Meski demikian, semangat untuk berproses menjadi NU tidak berhenti. Rekan saya, seorang intelektual dari Tasikmalaya dan fasih ilmu sejarah dan ilmu filsafat, dan dari dulu berjibaku membeli buku dengan siap hidup bersahaja, memperkenalkan saya pada buku-buku tentang NU. Terutama terbitan LKIS. LKiS adalah sebuah lembaga intelektual dan penerbitan yang masyhur di Jogja. Perkenalan buku ini seperti sebuah kegembiraan yang tidak dapat dilukiskan apalagi dipahat dalam prasasti batu. 

Nuansa NU saya, dibentuk mula-mula oleh kisah-kisah dari bapak, ibu, paman, yang kadang hilir mudik sibuk jadi panitia rapat-rapat NU,pidato-pidato kiai, dan juga dari buku-buku tua milik ibu.
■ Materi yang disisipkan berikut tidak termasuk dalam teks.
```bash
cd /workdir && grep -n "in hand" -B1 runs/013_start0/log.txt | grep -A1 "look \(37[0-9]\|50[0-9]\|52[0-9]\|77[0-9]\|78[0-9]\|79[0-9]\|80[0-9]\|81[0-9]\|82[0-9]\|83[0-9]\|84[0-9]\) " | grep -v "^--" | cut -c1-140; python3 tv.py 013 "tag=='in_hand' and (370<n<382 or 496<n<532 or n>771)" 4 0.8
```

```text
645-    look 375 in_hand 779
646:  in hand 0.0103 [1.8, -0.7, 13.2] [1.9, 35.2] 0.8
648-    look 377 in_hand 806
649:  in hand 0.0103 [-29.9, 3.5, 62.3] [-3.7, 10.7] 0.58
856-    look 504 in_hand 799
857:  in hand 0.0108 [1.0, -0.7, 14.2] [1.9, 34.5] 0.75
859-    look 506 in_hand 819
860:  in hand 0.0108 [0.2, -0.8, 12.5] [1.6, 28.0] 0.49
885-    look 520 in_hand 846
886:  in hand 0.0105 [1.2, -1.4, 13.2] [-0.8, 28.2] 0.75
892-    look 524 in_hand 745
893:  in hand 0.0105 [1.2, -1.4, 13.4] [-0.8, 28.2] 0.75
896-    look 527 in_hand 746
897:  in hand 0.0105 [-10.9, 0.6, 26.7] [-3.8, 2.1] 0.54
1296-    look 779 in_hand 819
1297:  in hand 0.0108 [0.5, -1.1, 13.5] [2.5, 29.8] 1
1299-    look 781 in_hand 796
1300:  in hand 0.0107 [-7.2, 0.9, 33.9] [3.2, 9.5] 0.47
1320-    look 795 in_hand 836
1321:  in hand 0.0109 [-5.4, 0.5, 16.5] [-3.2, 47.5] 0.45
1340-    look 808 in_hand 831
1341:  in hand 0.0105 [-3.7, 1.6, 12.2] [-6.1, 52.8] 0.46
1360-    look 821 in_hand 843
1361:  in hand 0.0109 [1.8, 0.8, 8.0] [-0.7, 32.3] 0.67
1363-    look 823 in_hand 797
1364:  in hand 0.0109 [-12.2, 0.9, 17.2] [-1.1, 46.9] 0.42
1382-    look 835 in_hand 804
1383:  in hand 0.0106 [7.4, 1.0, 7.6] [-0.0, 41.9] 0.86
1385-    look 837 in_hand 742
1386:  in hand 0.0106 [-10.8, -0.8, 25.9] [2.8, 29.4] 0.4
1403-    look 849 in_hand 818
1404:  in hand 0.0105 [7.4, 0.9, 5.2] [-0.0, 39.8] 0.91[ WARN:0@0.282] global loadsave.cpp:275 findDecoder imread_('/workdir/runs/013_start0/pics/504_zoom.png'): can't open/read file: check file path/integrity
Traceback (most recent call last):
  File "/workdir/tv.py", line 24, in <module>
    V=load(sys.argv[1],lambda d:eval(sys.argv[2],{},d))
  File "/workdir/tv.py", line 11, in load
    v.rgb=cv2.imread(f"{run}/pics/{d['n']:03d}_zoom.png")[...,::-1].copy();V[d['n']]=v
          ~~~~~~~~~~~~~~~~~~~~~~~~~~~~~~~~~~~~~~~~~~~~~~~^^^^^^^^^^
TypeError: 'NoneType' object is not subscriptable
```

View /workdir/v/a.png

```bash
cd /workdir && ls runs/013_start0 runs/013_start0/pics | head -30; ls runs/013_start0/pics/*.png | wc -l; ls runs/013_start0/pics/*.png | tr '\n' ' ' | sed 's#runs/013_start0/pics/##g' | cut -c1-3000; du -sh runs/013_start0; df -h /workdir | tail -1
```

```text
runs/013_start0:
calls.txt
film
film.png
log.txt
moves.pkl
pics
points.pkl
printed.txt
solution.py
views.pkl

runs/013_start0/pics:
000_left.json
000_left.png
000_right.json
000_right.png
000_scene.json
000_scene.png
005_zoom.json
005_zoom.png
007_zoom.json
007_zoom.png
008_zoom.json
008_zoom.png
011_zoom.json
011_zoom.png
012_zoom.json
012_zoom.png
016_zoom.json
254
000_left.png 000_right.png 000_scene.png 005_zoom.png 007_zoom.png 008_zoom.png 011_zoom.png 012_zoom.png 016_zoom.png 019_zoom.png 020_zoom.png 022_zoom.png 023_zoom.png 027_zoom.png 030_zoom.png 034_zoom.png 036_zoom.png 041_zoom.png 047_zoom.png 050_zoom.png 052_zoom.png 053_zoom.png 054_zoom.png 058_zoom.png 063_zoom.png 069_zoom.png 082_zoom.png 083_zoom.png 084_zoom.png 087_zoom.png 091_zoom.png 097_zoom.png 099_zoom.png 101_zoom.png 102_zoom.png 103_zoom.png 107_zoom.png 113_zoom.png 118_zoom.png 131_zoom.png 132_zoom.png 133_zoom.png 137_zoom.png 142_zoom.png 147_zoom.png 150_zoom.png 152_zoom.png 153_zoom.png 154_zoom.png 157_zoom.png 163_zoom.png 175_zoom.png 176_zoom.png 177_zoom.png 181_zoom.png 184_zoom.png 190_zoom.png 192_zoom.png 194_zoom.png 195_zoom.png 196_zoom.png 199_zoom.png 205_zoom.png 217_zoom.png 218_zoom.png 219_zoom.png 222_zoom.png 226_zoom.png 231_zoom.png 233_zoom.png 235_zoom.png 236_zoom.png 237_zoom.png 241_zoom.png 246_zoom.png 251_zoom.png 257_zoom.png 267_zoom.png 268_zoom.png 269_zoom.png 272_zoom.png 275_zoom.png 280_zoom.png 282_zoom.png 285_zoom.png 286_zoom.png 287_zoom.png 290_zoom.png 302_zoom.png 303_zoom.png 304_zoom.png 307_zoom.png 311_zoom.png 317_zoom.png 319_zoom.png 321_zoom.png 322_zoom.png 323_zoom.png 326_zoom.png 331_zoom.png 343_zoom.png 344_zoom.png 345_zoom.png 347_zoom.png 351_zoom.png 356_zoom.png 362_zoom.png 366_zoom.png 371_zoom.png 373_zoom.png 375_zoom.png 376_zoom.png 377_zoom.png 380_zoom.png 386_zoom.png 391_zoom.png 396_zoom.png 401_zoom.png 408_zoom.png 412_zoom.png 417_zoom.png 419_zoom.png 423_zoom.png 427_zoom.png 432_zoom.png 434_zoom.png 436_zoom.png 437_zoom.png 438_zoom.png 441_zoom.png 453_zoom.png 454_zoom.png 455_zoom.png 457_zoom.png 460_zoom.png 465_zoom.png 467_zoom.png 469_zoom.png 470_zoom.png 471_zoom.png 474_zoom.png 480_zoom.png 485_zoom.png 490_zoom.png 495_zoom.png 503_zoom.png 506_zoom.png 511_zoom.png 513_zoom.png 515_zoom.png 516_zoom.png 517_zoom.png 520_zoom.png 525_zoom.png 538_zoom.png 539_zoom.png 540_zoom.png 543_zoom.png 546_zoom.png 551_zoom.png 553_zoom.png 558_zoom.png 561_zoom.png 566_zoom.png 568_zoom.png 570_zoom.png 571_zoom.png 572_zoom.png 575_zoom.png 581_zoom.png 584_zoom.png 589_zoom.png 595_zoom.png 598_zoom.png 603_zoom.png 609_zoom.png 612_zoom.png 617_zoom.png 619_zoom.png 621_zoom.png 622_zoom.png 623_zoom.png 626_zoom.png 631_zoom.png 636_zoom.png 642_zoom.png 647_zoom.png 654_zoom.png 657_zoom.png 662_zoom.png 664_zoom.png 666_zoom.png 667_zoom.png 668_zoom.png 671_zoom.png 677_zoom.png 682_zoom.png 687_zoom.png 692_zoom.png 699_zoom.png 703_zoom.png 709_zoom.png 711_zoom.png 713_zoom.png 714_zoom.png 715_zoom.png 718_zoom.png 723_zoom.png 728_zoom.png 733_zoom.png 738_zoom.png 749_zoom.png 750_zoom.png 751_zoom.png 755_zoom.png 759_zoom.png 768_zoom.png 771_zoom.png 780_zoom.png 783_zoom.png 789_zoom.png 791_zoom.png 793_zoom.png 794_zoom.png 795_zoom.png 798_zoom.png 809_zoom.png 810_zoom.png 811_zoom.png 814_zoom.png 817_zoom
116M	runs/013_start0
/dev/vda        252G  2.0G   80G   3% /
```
Ibu punya buku biografi KH Abdul Wahid Hasyim. Saya membacanya sewaktu duduk di bangku SMU. Dan, buku itu rusak dan hilang kerna saya tak pandai merawatnya. Buku yang tebal, tua, berdebu. Saya suka melihat foto Gus Dur muda sedang duduk di kursi sambil baca buku. 

Lalu, majalah Aulaterbitan PWNU Jawa Timur. Majalah Aula betul-betul sebuah hiburan yang bikin senang dan senantiasa ditunggu-tunggu kedatangannya. Parahnya, Bapak sering lupa bayar tagihan. Dari majalah aula, kesadaran tentang NU tumbuh. Ke-NU-an menjadi hadir dan bernyawa. 

Ah, tiba-tiba saya ingat catatan harian ibu. Adik bungsu hampir saja diberi nama muktamar, karena lahir pada tahun 1984 dan bersamaan dengan penyelenggaraan Muktamar NU 1984. Bapak tentu saja hadir, tapi lekas pulang ke Kota B kerena dimaki-maki rekan-rekannya disuruh pulang menemani istri dan menunggu lahir anak. 

Dan, di atas itu semua, penanda yang tidak bisa dilupakan adalah potret di rumah kakek, yang dipajang dengan sangat berwibawa, di balai rumah, Potret KH Muhammad Hasyim Asyari. Lama terpasang di balai rumah Kakek Buyut. Setiap tamu dan orang yang datang ke rumah kakek, pasti, akan disambut oleh potret Hadratussyekh.